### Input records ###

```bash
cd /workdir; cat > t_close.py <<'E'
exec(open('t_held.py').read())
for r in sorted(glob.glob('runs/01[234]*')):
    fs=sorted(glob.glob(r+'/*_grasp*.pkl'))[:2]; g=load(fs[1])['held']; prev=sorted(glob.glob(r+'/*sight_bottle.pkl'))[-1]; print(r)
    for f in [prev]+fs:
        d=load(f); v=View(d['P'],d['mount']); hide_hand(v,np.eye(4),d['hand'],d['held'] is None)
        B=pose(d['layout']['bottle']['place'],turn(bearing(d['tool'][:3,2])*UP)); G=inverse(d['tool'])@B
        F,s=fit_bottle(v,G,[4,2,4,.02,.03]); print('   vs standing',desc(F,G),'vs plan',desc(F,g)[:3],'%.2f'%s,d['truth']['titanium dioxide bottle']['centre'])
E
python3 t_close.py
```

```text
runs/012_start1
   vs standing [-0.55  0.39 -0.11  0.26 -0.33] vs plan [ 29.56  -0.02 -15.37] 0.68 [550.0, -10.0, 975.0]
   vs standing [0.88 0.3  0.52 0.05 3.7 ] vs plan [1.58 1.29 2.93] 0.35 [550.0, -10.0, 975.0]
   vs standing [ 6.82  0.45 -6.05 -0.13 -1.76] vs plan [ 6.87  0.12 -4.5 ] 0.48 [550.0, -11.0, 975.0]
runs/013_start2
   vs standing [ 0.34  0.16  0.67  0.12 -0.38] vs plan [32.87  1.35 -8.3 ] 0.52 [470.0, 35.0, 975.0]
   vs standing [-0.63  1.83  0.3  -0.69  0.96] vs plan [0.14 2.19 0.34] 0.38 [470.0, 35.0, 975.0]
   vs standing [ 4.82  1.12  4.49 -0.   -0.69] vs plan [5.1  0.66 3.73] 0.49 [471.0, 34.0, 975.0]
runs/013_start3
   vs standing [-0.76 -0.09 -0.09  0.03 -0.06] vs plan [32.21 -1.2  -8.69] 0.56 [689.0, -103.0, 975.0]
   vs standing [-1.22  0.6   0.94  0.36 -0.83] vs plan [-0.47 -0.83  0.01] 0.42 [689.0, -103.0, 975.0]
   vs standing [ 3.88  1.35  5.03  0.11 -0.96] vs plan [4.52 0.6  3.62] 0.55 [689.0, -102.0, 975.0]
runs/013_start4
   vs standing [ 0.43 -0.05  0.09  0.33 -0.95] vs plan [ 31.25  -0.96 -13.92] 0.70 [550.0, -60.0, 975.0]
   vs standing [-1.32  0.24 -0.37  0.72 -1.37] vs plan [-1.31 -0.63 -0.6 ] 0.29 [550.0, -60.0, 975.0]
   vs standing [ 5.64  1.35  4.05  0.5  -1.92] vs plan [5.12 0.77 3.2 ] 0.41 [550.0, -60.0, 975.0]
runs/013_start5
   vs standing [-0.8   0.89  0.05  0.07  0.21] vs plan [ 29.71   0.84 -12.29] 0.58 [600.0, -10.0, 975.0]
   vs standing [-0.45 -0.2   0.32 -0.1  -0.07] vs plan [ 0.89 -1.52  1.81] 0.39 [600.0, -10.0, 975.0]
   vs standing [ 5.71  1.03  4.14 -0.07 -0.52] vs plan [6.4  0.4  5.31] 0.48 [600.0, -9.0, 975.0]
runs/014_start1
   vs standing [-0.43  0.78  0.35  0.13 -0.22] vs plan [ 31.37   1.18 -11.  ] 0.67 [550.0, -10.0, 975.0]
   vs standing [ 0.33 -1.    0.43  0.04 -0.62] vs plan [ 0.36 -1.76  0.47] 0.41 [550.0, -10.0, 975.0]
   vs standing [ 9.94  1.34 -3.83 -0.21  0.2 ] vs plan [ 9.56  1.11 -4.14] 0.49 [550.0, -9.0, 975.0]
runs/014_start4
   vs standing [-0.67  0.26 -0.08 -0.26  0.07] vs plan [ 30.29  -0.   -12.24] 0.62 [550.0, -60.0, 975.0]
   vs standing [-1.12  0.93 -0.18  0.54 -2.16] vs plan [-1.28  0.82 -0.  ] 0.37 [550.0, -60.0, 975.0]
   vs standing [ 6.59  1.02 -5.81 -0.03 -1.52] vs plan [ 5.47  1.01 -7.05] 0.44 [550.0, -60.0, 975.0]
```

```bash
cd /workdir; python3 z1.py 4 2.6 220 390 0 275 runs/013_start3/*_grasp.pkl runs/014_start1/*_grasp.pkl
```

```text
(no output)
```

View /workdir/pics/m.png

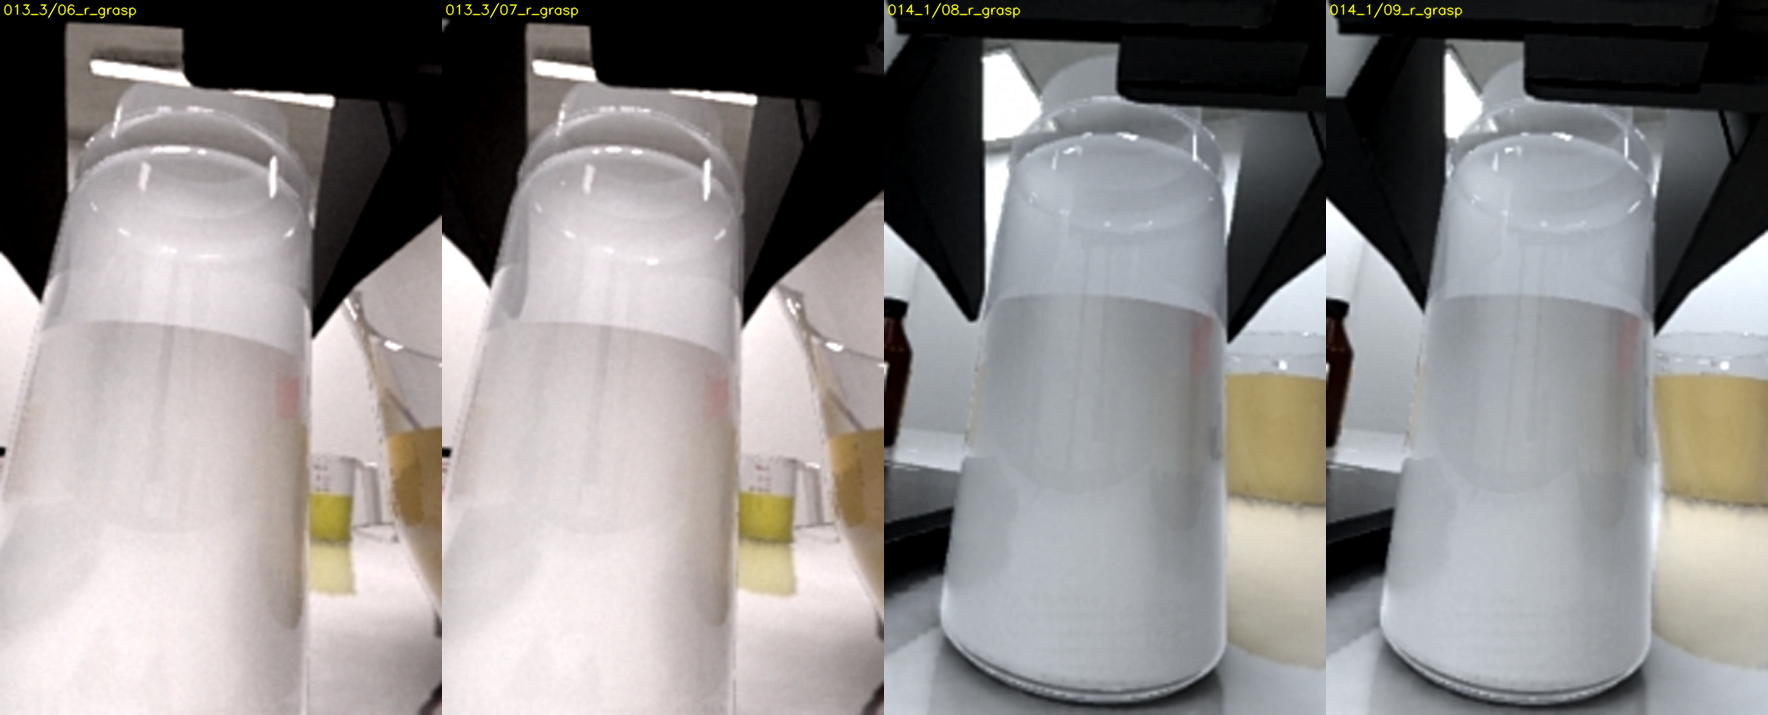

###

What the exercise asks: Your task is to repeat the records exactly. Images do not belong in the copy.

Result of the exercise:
```bash
cd /workdir; cat > t_close.py <<'E'
exec(open('t_held.py').read())
for r in sorted(glob.glob('runs/01[234]*')):
    fs=sorted(glob.glob(r+'/*_grasp*.pkl'))[:2]; g=load(fs[1])['held']; prev=sorted(glob.glob(r+'/*sight_bottle.pkl'))[-1]; print(r)
    for f in [prev]+fs:
        d=load(f); v=View(d['P'],d['mount']); hide_hand(v,np.eye(4),d['hand'],d['held'] is None)
        B=pose(d['layout']['bottle']['place'],turn(bearing(d['tool'][:3,2])*UP)); G=inverse(d['tool'])@B
        F,s=fit_bottle(v,G,[4,2,4,.02,.03]); print('   vs standing',desc(F,G),'vs plan',desc(F,g)[:3],'%.2f'%s,d['truth']['titanium dioxide bottle']['centre'])
E
python3 t_close.py
```

```text
runs/012_start1
   vs standing [-0.55  0.39 -0.11  0.26 -0.33] vs plan [ 29.56  -0.02 -15.37] 0.68 [550.0, -10.0, 975.0]
   vs standing [0.88 0.3  0.52 0.05 3.7 ] vs plan [1.58 1.29 2.93] 0.35 [550.0, -10.0, 975.0]
   vs standing [ 6.82  0.45 -6.05 -0.13 -1.76] vs plan [ 6.87  0.12 -4.5 ] 0.48 [550.0, -11.0, 975.0]
runs/013_start2
   vs standing [ 0.34  0.16  0.67  0.12 -0.38] vs plan [32.87  1.35 -8.3 ] 0.52 [470.0, 35.0, 975.0]
   vs standing [-0.63  1.83  0.3  -0.69  0.96] vs plan [0.14 2.19 0.34] 0.38 [470.0, 35.0, 975.0]
   vs standing [ 4.82  1.12  4.49 -0.   -0.69] vs plan [5.1  0.66 3.73] 0.49 [471.0, 34.0, 975.0]
runs/013_start3
   vs standing [-0.76 -0.09 -0.09  0.03 -0.06] vs plan [32.21 -1.2  -8.69] 0.56 [689.0, -103.0, 975.0]
   vs standing [-1.22  0.6   0.94  0.36 -0.83] vs plan [-0.47 -0.83  0.01] 0.42 [689.0, -103.0, 975.0]
   vs standing [ 3.88  1.35  5.03  0.11 -0.96] vs plan [4.52 0.6  3.62] 0.55 [689.0, -102.0, 975.0]
runs/013_start4
   vs standing [ 0.43 -0.05  0.09  0.33 -0.95] vs plan [ 31.25  -0.96 -13.92] 0.70 [550.0, -60.0, 975.0]
   vs standing [-1.32  0.24 -0.37  0.72 -1.37] vs plan [-1.31 -0.63 -0.6 ] 0.29 [550.0, -60.0, 975.0]
   vs standing [ 5.64  1.35  4.05  0.5  -1.92] vs plan [5.12 0.77 3.2 ] 0.41 [550.0, -60.0, 975.0]
runs/013_start5
   vs standing [-0.8   0.89  0.05  0.07  0.21] vs plan [ 29.71   0.84 -12.29] 0.58 [600.0, -10.0, 975.0]
   vs standing [-0.45 -0.2   0.32 -0.1  -0.07] vs plan [ 0.89 -1.52  1.81] 0.39 [600.0, -10.0, 975.0]
   vs standing [ 5.71  1.03  4.14 -0.07 -0.52] vs plan [6.4  0.4  5.31] 0.48 [600.0, -9.0, 975.0]
runs/014_start1
   vs standing [-0.43  0.78  0.35  0.13 -0.22] vs plan [ 31.37   1.18 -11.  ] 0.67 [550.0, -10.0, 975.0]
   vs standing [ 0.33 -1.    0.43  0.04 -0.62] vs plan [ 0.36 -1.76  0.47] 0.41 [550.0, -10.0, 975.0]
   vs standing [ 9.94  1.34 -3.83 -0.21  0.2 ] vs plan [ 9.56  1.11 -4.14] 0.49 [550.0, -9.0, 975.0]
runs/014_start4
   vs standing [-0.67  0.26 -0.08 -0.26  0.07] vs plan [ 30.29  -0.   -12.24] 0.62 [550.0, -60.0, 975.0]
   vs standing [-1.12  0.93 -0.18  0.54 -2.16] vs plan [-1.28  0.82 -0.  ] 0.37 [550.0, -60.0, 975.0]
   vs standing [ 6.59  1.02 -5.81 -0.03 -1.52] vs plan [ 5.47  1.01 -7.05] 0.44 [550.0, -60.0, 975.0]
```

```bash
cd /workdir; python3 z1.py 4 2.6 220 390 0 275 runs/013_start3/*_grasp.pkl runs/014_start1/*_grasp.pkl
```

```text
(no output)
```

View /workdir/pics/m.png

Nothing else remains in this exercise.